Dousay v. Dousay Floor Covering

966 So. 2d 677, 2007 WL 2609245
CourtLouisiana Court of Appeal
DecidedSeptember 12, 2007
Docket07-195
StatusPublished
Cited by6 cases

This text of 966 So. 2d 677 (Dousay v. Dousay Floor Covering) is published on Counsel Stack Legal Research, covering Louisiana Court of Appeal primary law. Counsel Stack provides free access to over 12 million legal documents including statutes, case law, regulations, and constitutions.

Bluebook
Dousay v. Dousay Floor Covering, 966 So. 2d 677, 2007 WL 2609245 (La. Ct. App. 2007).

Opinion

966 So.2d 677 (2007)

Donnie DOUSAY
v.
DOUSAY FLOOR COVERING.

No. 07-195.

Court of Appeal of Louisiana, Third Circuit.

September 12, 2007.

Robert L. Beck Rivers, Beck, Dalrymple & Ledet, Alexandria, Louisiana, for Appellant, Donnie Dousay.

Walter S. Salley Lunn, Irion, Salley, Carlisle & Gardner, Shreveport, Louisiana, for Appellee, Dousay Floor Covering State Farm Fire and Casualty Insurance Company.

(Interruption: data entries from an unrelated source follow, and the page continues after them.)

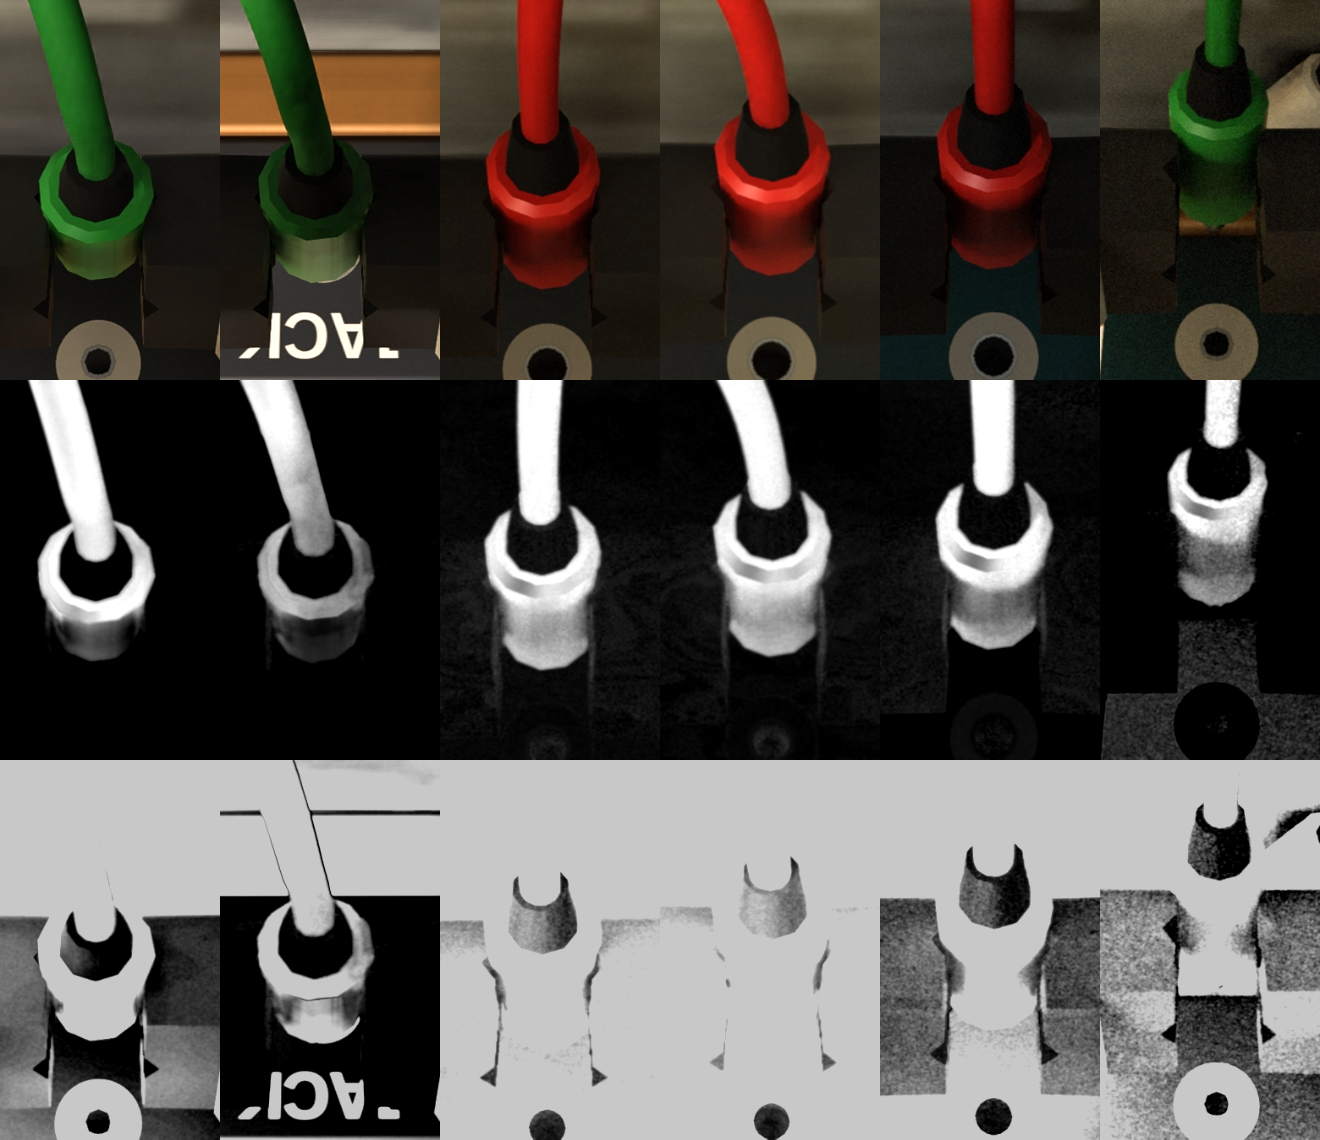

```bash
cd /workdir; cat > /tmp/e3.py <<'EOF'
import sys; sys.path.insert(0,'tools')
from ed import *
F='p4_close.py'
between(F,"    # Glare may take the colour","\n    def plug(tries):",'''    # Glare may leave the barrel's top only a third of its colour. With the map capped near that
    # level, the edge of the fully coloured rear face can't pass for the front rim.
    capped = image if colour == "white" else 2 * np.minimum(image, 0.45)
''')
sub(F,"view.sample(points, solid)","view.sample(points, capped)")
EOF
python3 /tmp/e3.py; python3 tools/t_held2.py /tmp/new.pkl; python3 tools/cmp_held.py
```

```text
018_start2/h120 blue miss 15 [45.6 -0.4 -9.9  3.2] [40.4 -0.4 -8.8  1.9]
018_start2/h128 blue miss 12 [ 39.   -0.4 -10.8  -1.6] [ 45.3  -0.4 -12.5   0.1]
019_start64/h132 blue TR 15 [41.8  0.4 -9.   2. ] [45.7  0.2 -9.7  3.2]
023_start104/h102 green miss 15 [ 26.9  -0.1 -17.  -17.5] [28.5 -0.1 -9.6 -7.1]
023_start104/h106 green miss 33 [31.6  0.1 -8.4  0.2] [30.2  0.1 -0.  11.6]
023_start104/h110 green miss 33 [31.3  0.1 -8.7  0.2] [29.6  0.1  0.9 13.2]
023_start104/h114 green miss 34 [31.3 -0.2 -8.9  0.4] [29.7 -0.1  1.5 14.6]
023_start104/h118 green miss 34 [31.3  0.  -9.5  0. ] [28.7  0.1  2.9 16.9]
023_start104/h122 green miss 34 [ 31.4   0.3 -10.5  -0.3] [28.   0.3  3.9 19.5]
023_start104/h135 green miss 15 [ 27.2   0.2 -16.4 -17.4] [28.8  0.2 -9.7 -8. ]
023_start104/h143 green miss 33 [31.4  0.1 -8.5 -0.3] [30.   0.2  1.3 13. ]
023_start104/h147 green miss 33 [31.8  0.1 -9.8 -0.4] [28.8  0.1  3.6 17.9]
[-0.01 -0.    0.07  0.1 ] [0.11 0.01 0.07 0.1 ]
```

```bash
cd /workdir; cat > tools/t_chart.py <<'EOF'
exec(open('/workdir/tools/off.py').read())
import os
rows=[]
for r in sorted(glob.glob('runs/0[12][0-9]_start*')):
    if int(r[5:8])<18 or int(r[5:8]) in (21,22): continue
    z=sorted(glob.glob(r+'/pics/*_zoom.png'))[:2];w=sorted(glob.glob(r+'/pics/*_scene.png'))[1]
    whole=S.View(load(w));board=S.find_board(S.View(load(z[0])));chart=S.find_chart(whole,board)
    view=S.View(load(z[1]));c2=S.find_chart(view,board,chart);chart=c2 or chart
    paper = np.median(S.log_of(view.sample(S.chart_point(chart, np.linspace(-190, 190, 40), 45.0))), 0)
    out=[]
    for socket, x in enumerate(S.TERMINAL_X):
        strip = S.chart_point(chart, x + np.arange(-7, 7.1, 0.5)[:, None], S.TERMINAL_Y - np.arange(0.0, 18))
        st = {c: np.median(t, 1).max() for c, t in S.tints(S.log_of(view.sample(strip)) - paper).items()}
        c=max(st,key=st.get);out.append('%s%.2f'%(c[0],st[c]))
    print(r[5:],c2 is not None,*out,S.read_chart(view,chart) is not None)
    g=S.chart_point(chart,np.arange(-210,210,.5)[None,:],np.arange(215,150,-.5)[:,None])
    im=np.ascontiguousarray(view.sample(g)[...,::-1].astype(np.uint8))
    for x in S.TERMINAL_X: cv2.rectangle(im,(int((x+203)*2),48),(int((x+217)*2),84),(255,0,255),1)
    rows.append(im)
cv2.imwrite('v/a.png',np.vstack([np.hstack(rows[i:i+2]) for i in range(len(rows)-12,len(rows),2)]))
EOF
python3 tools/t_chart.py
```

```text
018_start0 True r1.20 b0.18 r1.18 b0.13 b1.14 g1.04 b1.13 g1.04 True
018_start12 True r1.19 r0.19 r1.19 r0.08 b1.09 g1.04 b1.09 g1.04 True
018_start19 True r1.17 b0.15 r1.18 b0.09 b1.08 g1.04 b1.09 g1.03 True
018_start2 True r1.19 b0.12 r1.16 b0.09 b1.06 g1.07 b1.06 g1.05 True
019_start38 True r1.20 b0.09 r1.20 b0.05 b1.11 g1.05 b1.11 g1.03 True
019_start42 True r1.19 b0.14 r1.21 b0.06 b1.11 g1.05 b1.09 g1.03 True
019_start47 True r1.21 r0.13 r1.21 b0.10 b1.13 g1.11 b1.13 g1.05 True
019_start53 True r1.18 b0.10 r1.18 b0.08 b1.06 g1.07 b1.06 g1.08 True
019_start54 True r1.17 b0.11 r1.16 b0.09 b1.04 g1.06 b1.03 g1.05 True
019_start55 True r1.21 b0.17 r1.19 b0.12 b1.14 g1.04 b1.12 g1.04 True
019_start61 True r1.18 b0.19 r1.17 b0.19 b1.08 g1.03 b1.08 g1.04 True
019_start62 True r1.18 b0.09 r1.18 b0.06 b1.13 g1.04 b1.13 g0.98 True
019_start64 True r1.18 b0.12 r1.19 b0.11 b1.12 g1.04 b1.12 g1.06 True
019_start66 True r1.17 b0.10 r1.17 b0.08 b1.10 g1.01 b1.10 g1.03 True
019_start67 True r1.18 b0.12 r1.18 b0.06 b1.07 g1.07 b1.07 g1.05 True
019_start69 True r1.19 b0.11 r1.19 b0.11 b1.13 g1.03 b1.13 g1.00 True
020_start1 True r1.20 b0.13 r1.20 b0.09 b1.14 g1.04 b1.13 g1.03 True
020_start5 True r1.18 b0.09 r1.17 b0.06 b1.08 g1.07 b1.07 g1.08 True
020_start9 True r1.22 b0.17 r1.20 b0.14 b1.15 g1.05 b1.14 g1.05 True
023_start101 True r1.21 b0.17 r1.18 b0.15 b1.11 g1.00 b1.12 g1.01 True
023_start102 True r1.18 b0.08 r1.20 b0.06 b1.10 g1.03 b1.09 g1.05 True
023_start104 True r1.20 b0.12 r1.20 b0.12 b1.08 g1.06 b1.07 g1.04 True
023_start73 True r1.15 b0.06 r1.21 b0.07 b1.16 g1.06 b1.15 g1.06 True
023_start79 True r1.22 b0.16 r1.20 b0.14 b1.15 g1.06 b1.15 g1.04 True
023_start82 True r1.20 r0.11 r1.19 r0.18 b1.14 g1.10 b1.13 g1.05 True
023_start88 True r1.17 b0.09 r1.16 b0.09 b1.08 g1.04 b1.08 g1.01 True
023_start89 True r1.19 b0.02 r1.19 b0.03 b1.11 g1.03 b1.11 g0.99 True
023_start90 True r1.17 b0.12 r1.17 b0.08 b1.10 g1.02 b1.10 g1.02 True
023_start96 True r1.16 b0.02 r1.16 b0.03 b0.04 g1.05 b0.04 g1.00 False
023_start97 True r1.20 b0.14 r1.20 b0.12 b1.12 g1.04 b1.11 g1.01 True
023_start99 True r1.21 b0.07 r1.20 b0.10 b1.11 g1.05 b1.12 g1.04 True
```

Court composed of SYLVIA R. COOKS, GLENN B. GREMILLION, and JAMES T. GENOVESE, Judges.

GENOVESE, Judge.

Plaintiff, Donnie Dousay (Mr. Dousay), appeals the judgment of the workers' compensation judge (WCJ) in favor of the Defendants, Lynn Dousay d/b/a Dousay Floor Covering (Dousay Floor) and its *679 workers' compensation insurer, State Farm Fire and Casualty Insurance Company (State Farm), dismissing his claim for permanent total disability (PTD) benefits. Mr. Dousay also appeals the WCJ's ruling that his alleged lumbar (back) injury is not related to his prior on-the-job cervical (neck) injury and that Dousay Floor and State Farm are, therefore, not responsible for his back-related medical treatment. For the following reasons, we affirm.

FACTS

The instant matter emanates partly from the termination of Mr. Dousay's benefits and partly from his allegations of having suffered another injury, a lower back injury, during a functional capacity evaluation (FCE). Mr. Dousay contends that his lumbar injury should be deemed related to his prior on-the-job cervical injury and that his injuries entitle him to PTD pursuant to La.R.S. 23:1221(2)(c).

Mr. Dousay suffered an on-the-job cervical injury on August 9, 1994, while working for Dousay Floor as a carpet installer. Consequently, Mr. Dousay received supplemental earnings benefits (SEB) from State Farm on behalf of Dousay Floor from March of 1995; however, his entitlement to SEB was exhausted in February of 2005.[1] Mr. Dousay had several surgeries including: (1) anterior cervical diskectomies with fusion at C4-5 and C5-6 performed by Dr. Anil Nanda, State Farm's choice of neurosurgeon; (2) a thoracic outlet syndrome surgery performed by Dr. James David, a vascular surgeon; (3) a revision of the anterior fusion and diskectomy and fusion at C6-7, with anterior plating, performed by Dr. Thomas Whitecloud, an orthopaedic surgeon; and (4) a surgical C7-T1 bilateral facet rhizotomy to obliterate the facet nerves performed by Dr. Lawrence Drerup, a neurosurgeon.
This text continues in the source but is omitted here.